How to handle the void of regulation

While all MSAs are voluntary, including WCMSAs, not all cases should have one, not even LMSAs, even when the guidelines for its establishment are clear.

 

The main determiners for creating an MSA are:

  • the need for funding for future medical care costs for a particular type of injury, and
  • the status of the particular injured person.

Future versus current medical care costs

As in a WC injury, injuries sustained in a liability case don't always require long-term medical care. Broken bones, for example, that don't also have co-occurring nerve or muscle damage will often heal back to their pre-break state and require no additional medical coverage after that process is complete. When those injuries also include ongoing or irreparable nerve damage, muscle damage or other long-term health concerns, an MSA might be the best option to ensure that the appropriate funding is available to cover the costs of that care.

The type and duration of the injury are relevant factors regardless of whether it happened on the job site or in a liability scenario.

The status of the injured person

Medicare coverage is only available for people who are already eligible to receive it (currently age 65 years), or who will become eligible within a reasonable period (during which ongoing treatment for the injury is expected).

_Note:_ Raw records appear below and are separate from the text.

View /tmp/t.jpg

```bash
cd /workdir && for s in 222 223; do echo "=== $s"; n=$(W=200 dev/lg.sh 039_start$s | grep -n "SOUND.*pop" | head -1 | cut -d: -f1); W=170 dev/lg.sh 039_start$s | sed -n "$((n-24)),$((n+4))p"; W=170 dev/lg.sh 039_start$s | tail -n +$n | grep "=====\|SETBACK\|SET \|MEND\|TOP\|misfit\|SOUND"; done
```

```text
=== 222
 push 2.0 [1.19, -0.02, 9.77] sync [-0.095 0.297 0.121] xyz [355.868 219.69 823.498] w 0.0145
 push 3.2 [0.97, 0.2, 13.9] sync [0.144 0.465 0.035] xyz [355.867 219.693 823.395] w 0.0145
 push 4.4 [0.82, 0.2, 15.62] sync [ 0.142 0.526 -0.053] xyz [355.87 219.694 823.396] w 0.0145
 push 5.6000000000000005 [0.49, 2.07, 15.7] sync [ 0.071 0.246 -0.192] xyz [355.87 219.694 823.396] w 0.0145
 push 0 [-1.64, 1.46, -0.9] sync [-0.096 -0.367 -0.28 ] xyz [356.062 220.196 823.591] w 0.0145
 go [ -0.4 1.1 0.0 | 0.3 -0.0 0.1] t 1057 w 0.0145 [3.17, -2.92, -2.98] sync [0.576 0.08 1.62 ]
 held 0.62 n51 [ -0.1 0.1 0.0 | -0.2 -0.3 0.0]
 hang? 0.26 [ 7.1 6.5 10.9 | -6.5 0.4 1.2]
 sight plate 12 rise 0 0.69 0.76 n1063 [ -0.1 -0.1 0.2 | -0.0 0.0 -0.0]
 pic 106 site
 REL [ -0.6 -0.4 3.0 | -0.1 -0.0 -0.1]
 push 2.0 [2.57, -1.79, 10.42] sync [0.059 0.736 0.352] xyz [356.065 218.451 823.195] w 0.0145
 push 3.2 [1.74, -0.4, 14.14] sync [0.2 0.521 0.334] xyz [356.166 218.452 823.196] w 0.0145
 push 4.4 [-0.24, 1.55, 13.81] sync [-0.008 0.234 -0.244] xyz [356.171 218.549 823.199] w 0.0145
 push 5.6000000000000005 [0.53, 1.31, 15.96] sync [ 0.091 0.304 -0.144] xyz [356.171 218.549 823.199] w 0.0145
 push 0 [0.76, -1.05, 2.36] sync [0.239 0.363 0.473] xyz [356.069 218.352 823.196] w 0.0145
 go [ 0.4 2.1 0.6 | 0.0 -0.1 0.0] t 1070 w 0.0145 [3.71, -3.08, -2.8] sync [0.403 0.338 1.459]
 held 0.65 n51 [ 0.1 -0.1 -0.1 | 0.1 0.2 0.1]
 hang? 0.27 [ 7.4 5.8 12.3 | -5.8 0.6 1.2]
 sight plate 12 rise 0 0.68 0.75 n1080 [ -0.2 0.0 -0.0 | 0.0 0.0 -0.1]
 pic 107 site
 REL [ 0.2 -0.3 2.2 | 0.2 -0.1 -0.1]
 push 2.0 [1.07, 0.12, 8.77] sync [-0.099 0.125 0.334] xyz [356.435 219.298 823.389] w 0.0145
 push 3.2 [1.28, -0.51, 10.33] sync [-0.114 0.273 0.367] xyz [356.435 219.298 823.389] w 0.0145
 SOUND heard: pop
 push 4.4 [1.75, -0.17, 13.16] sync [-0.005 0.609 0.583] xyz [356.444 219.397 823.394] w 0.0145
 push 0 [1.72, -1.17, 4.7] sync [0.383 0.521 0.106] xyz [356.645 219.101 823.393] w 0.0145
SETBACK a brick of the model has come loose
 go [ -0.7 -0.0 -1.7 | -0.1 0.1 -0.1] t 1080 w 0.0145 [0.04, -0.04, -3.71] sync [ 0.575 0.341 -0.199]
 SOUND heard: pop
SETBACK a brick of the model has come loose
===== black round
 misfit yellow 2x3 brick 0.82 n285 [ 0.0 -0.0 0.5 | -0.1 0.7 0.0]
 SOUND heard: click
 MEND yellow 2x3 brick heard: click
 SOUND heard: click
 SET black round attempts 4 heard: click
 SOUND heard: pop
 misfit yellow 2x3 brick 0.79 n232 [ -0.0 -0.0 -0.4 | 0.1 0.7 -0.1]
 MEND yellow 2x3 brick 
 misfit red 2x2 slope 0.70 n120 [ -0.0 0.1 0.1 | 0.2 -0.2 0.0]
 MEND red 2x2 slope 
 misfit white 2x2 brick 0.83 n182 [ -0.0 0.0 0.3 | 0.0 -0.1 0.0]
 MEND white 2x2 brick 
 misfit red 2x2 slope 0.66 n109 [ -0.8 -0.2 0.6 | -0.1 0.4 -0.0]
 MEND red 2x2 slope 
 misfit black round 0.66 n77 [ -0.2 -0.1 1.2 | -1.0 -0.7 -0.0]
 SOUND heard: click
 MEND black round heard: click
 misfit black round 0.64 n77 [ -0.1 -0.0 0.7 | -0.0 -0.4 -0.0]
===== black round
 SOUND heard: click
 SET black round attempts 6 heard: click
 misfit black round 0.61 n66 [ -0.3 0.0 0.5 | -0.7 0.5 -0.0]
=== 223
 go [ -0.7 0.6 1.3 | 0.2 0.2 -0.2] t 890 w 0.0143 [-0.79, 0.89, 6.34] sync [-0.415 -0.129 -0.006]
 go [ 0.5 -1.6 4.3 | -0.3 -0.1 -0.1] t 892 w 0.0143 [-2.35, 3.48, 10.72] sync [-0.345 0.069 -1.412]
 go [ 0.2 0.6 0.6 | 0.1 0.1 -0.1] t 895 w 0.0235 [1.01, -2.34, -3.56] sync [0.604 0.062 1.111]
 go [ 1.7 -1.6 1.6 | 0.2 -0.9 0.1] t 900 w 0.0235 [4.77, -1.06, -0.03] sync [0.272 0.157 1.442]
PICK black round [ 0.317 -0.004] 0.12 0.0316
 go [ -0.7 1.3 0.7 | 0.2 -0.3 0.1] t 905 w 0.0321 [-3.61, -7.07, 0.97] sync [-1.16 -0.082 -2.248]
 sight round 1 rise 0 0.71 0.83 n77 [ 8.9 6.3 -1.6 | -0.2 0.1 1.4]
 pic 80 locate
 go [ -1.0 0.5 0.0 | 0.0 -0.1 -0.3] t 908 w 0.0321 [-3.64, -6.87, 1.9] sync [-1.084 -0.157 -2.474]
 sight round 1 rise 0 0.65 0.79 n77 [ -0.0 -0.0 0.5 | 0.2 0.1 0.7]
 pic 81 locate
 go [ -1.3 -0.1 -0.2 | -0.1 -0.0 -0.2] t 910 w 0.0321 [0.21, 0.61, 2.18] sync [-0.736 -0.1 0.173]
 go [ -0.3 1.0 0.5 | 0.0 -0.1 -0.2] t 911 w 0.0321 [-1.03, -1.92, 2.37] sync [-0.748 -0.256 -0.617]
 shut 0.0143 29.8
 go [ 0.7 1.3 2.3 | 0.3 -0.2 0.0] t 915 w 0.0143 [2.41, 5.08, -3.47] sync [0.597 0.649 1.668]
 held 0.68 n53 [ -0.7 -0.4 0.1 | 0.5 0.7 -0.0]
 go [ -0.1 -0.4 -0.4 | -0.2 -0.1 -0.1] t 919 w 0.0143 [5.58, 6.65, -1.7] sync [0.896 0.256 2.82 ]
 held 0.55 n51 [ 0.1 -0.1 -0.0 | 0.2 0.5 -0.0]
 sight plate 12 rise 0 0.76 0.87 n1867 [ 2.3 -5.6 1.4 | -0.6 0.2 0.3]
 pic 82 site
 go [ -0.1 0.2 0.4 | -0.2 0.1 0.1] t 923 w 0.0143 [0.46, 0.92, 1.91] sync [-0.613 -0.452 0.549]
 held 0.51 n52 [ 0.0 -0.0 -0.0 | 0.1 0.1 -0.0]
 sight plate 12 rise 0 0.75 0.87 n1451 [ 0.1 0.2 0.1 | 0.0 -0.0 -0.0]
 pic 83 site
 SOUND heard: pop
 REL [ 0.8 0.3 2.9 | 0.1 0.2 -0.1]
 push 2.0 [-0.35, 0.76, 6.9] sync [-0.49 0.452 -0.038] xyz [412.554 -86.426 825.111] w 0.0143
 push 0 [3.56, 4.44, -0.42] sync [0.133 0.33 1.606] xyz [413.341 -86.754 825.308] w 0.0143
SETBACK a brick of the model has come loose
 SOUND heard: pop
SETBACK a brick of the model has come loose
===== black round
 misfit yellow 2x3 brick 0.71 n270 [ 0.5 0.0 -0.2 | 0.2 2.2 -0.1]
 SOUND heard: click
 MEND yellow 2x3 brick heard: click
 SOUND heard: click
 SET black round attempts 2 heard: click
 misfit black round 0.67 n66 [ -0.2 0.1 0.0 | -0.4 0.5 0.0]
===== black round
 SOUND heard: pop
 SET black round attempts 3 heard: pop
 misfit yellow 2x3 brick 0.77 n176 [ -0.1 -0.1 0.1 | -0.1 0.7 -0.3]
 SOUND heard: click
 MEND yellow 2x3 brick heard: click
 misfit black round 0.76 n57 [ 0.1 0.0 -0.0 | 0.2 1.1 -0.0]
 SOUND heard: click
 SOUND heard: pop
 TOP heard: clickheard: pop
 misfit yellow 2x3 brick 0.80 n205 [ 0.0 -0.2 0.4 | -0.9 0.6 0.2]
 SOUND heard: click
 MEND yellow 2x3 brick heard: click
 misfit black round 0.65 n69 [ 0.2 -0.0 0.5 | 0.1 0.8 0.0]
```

Ergo, if the injured person is only 45 years old and the injury is expected to heal completely within two years, then the MSA is unnecessary.

On the other hand, if the injured person is 64 years old at the time of the incident, and the injury is expected to take two years to heal, then setting up an MSA to cover the costs of care after Medicare kicks in might be a wise choice.

 

Prudence is the best course

Whether an injury occurs because of a workplace incident or through the fault of another party, having access to appropriate medical care is critical for the injured person to recover fully and regain their previous lifestyle. Despite having no direct guidance as yet from CMS about the necessity or appropriateness of an MSA in a third-party liability case, every person should perform a careful evaluation of both the cause of their injury, its short- or long-term prognosis, and the costs of its medical care before deciding an MSA is not for them. While there's no drawback to setting up the account as a prudent act of self-care, there may be significant drawbacks if it turns out that CMS will indeed have an interest in payouts for that injury and that interest wasn't considered when the financial resolution of the liability case occurred.